Zegona is clear about his intentions for Vodafone. The venture capital fund already has a development plan for the British operator’s Spanish subsidiary. As is usually the case in the activities of companies of this type, the new owner of the telecom company plans to make his presence on the national market profitable from the first minute. And once they give you the numbers, resell the business.

That’s what the investment fund said when it announced it would pay 5 billion euros for Vodafone’s business. “We do not believe that our plan will last longer than seven years,” Zegona explained at a press conference as soon as the operation became official. A maneuver reminiscent of the one he had already done in TV cable And Euskaltel. The first of them was acquired for 640 million euros. Just 24 months later he sold it to Euskaltel for 686 million and an obligation to take over its shareholding. The end of the operator ended in 2021, when the investment fund received production of 2 billion euros.

The situation with Vodafone was almost idyllic for Zegona, which made the investment. The parent company itself reviewed the situation with the Spanish subsidiary, so the investment fund began to count in order to be able to make a profit in the company in trouble and exit it within a few years. The operator showed losses quarter after quarter, and only loans saved Vodafone Spain from even greater harm. In fact, losses exceeded €383 million in the last financial year.

Zegona clearly knows what needs to be done to restore profitability. Selling assets and implementing a workforce adaptation plan are its priorities, this newspaper reported. Moreover, as it turned out Eamonn O’Hara, the company’s president, is looking to simplify the business model and regain market share. That is, eliminate those niches in which profitability is low or generate losses, and intensify the price war in which the European market finds itself.

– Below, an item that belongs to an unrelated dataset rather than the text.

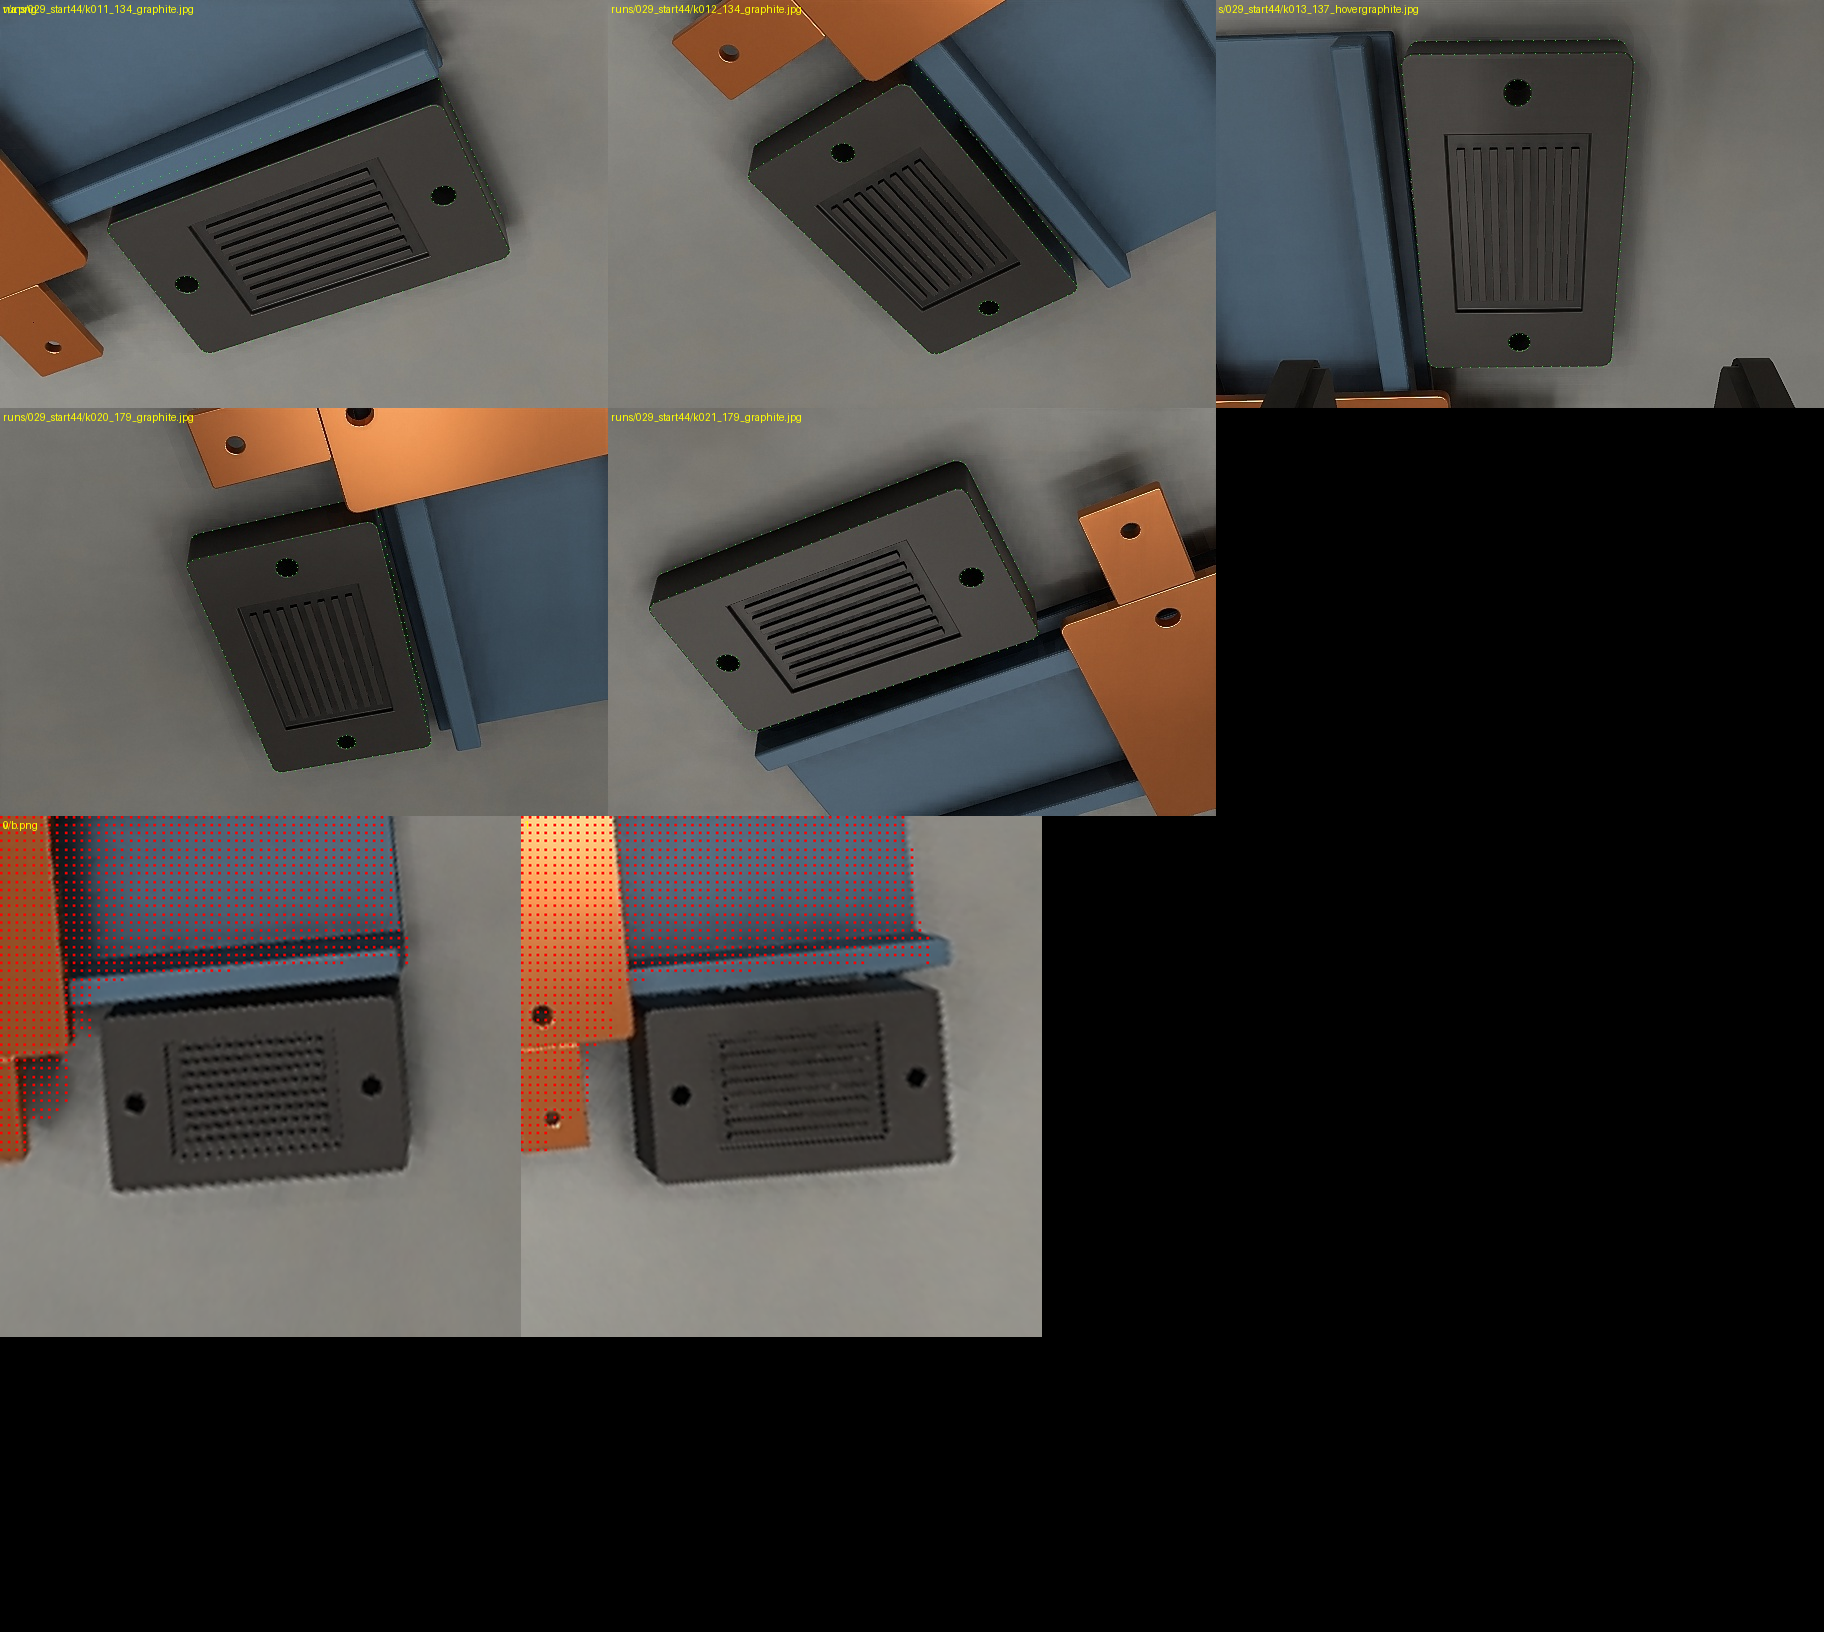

Zegona also believes it can grow in other segments of the national market, such as B2B, one of Vodafone’s main businesses today, and wholesale trade, where the British operator rents out its network to other companies operating in Spain. Venture fund exploring various alternatives to improve profitability of your infrastructure fixed.

“If you want to attract customers, the only option is to reduce prices. Digi or Finetwork are prime examples in this sector. There is only one way to gain market share,” a source from the telecom sector told the newspaper.

Zegona’s president stressed that the acquisition of Vodafone Spain “is a great opportunity.” The manager noted that the group is “excited” about the opportunity to return to the Spanish telecommunications market.

Dance of managers

To implement the plan, the investment fund intends to restructure its management. In fact, Eamonn O’Hara has assured that he is in talks with José Miguel García to become CEO in this new phase of Vodafone Spain. García was already involved with the fund, having been CEO of Euskaltel before its sale to MásMóvil.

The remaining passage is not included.